Il venait d’apercevoir une pirogue fine et légère échouée au plein.

— Aide-moi à pousser cette pirogue à la mer, dit-il à l’engagé.

Celui-ci obéit.

Aussitôt que la pirogue fut à flot, Montbars sauta dedans, immédiatement suivi par son engagé, et, saisissant les avirons, ils s’éloignèrent de la plage.

— Dresse le mât et croche la vergue au collet, afin que nous puissions hisser la voile dès que nous nous serons débarrassés des navires.

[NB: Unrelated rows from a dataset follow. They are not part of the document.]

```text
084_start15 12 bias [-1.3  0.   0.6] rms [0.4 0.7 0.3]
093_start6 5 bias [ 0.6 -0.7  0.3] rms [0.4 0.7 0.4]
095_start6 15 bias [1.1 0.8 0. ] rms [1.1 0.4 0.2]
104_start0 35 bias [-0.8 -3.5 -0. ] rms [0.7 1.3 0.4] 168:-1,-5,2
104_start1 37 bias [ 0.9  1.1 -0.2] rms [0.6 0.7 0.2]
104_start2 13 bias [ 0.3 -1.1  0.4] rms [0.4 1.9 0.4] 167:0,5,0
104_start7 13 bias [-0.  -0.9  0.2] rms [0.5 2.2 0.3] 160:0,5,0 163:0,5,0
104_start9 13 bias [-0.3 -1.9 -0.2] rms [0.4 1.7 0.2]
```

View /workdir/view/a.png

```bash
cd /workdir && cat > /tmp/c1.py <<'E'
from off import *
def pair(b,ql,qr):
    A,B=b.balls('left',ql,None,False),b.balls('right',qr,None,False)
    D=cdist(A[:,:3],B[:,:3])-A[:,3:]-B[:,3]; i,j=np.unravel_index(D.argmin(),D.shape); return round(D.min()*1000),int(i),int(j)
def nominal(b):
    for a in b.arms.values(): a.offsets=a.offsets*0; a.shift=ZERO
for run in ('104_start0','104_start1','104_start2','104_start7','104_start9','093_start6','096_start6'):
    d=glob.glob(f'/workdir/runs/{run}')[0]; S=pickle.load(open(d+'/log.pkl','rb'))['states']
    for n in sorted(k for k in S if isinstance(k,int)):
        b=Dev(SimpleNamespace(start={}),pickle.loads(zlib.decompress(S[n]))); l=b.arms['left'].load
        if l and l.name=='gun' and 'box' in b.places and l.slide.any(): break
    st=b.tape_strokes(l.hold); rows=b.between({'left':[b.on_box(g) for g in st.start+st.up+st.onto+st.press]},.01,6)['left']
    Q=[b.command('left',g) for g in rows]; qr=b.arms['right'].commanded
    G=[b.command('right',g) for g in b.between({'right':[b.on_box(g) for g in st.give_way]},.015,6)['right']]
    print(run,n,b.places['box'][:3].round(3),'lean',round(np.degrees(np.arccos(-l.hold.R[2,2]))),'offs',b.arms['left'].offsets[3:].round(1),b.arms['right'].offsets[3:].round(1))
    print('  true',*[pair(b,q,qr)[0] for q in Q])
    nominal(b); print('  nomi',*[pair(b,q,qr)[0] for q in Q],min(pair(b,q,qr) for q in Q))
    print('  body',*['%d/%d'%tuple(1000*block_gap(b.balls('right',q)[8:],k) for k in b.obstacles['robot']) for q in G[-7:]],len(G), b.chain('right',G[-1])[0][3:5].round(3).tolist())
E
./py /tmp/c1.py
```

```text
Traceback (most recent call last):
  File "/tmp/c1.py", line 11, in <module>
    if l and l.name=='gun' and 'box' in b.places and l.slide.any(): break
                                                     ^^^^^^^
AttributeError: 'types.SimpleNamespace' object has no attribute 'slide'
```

L’Olonnais, sans répondre, fit ce qui lui était ordonné.

— Bien ! reprit Montbars, arrête le point d’amure ; maintenant, passe-moi l’écoute et hisse rondement, mon gars.

En un instant, la voile fut hissée, orientée, et la légère pirogue fila comme un alcyon sur le dos des lames.

Ils coururent assez longtemps ainsi sans échanger un mot, ils avaient laissé loin derrière eux les navires et étaient sortis de la rade.

— Parles-tu l’espagnol ? demanda tout à coup Montbars à l’engagé.

— Comme un naturel de la Vieille-Castille, répondit l’autre.

— Ah ! ah ! fit Montbars.

— Dame ! c’est facile à comprendre, reprit l’Olonnais : j’ai navigué avec les Bayonnais et les Basques à la pêche à la baleine et j’ai fait pendant plusieurs années la contrebande sur la côte espagnole.

— Et aimes-tu les Espagnols ?

— Non, fit l’autre en fronçant les sourcils.

— Tu as un motif sans doute ?

— J’en ai un.

— Veux-tu me le dire ?

— Pourquoi pas ?

— Allons, parle, je t’écoute.

— J’avais un bateau à moi, avec lequel je faisais, ainsi que je vous l’ai dit, la contrebande ; ce bateau, j’avais travaillé six ans pour économiser la somme nécessaire à son achat ; un jour, en cherchant à introduire des marchandises prohibées dans une baie située au vent de Portugalete, je fus surpris par un lougre douanier espagnol, mon bateau fut coulé, mon frère tué ; moi-même, grièvement blessé, je tombai entre les mains des Gavachos. Le premier appareil qu’ils posèrent sur mes blessures fut une bastonnade qui me laissa pour mort sur place ; croyant sans doute qu’ils m’avaient réellement tué, ils m’abandonnèrent là, sans plus s’occuper de moi. Je réussis, à force d’audace et de ruses, après avoir souffert d’indicibles tortures, faim, froid, fatigue, etc., trop longues à énumérer, à sauter enfin de l’autre côté de la frontière et à me retrouver sur le sol français : j’étais libre, mais mon frère était mort, moi j’étais ruiné, et mon vieux père courait le risque de mourir de faim, grâce aux Espagnols. Voilà mon histoire, elle n’est pas longue ; comment la trouvez-vous ?

— Triste, mon brave ; ainsi c’est autant la haine que le désir de t’enrichir qui t’a jeté parmi nous ?

— C’est surtout la haine.

— Bien ! prends la barre à ma place pendant que je réfléchirai. Nous allons à Nièves : gouverne au vent de cette pointe qui s’avance là-bas dans l’est-quart-sud-est.

L’engagé prit la barre, Montbars s’enveloppa dans son manteau, baissa son chapeau sur ses yeux, laissa tomber sa tête sur sa poitrine et demeura immobile comme une statue.

La pirogue avançait toujours, vigoureusement poussée par la brise.